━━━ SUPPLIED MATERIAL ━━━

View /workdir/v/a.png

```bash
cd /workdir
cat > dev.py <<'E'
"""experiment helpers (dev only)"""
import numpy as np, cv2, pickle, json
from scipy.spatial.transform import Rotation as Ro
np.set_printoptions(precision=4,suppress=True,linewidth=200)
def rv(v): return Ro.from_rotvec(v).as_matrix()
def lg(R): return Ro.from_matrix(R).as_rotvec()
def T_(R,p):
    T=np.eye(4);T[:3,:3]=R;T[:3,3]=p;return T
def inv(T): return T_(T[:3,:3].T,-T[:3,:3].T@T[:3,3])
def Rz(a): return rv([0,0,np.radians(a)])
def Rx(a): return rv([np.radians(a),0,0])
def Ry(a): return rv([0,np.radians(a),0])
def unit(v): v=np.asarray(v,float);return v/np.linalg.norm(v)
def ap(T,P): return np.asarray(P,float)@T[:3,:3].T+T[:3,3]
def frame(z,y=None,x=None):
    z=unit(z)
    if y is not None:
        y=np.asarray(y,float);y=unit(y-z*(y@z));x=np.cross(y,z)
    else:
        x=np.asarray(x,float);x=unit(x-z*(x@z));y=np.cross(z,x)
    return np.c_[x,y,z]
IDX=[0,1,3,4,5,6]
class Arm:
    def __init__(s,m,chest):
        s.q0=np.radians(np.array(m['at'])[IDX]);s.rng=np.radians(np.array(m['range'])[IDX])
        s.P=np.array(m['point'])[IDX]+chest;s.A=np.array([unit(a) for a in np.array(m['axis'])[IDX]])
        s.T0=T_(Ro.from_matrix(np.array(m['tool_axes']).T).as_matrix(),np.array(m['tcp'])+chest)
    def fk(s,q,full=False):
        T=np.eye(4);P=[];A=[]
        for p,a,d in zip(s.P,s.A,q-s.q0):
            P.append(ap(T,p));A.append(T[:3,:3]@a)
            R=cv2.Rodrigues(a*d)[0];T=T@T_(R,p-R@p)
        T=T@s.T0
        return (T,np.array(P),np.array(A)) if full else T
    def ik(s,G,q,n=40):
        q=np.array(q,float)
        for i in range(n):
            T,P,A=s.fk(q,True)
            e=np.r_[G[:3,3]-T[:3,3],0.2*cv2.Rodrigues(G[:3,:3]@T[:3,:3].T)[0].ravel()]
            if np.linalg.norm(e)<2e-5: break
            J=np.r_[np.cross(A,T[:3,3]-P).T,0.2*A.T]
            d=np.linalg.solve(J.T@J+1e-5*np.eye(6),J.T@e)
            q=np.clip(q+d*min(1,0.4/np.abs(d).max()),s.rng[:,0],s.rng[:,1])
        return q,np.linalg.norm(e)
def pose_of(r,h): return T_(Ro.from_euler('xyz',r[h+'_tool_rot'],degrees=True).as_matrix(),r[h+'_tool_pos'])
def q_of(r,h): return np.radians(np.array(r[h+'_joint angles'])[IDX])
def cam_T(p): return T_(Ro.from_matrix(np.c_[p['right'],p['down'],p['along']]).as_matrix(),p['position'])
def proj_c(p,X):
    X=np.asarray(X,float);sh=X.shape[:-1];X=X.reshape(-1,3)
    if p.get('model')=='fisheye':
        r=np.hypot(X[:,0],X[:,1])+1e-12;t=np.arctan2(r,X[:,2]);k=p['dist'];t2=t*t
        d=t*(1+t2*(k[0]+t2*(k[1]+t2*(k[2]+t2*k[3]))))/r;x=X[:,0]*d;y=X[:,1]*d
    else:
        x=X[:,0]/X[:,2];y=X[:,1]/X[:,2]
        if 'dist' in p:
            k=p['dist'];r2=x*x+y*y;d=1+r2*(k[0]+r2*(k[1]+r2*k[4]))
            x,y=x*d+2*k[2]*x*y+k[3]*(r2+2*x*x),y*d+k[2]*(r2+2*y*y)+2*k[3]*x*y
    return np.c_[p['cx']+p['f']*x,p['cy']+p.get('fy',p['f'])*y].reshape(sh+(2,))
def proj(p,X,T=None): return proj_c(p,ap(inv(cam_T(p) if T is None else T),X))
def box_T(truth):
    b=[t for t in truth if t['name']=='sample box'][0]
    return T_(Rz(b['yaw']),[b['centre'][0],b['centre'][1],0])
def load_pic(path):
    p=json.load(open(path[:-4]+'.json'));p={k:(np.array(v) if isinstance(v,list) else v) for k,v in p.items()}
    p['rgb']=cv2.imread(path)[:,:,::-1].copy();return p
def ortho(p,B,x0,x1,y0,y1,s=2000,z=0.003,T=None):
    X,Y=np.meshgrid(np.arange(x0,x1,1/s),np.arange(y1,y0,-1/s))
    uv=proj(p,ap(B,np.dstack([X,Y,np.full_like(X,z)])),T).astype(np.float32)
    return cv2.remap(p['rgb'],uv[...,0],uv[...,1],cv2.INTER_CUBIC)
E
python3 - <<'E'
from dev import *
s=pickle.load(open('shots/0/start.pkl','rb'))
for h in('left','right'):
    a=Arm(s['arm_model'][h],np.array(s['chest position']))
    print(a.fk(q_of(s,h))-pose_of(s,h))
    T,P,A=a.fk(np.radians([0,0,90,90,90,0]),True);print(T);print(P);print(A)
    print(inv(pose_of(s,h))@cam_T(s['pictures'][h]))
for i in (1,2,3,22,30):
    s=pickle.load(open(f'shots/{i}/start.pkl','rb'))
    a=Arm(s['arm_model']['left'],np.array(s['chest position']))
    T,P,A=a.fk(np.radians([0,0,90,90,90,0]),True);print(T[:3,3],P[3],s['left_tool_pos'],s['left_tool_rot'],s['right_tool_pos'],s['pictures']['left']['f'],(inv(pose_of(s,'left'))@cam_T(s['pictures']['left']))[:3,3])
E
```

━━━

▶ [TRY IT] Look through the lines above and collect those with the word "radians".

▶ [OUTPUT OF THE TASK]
def Rz(a): return rv([0,0,np.radians(a)])
def Rx(a): return rv([np.radians(a),0,0])
def Ry(a): return rv([0,np.radians(a),0])
        s.q0=np.radians(np.array(m['at'])[IDX]);s.rng=np.radians(np.array(m['range'])[IDX])
def q_of(r,h): return np.radians(np.array(r[h+'_joint angles'])[IDX])
    T,P,A=a.fk(np.radians([0,0,90,90,90,0]),True);print(T);print(P);print(A)
    T,P,A=a.fk(np.radians([0,0,90,90,90,0]),True);print(T[:3,3],P[3],s['left_tool_pos'],s['left_tool_rot'],s['right_tool_pos'],s['pictures']['left']['f'],(inv(pose_of(s,'left'))@cam_T(s['pictures']['left']))[:3,3])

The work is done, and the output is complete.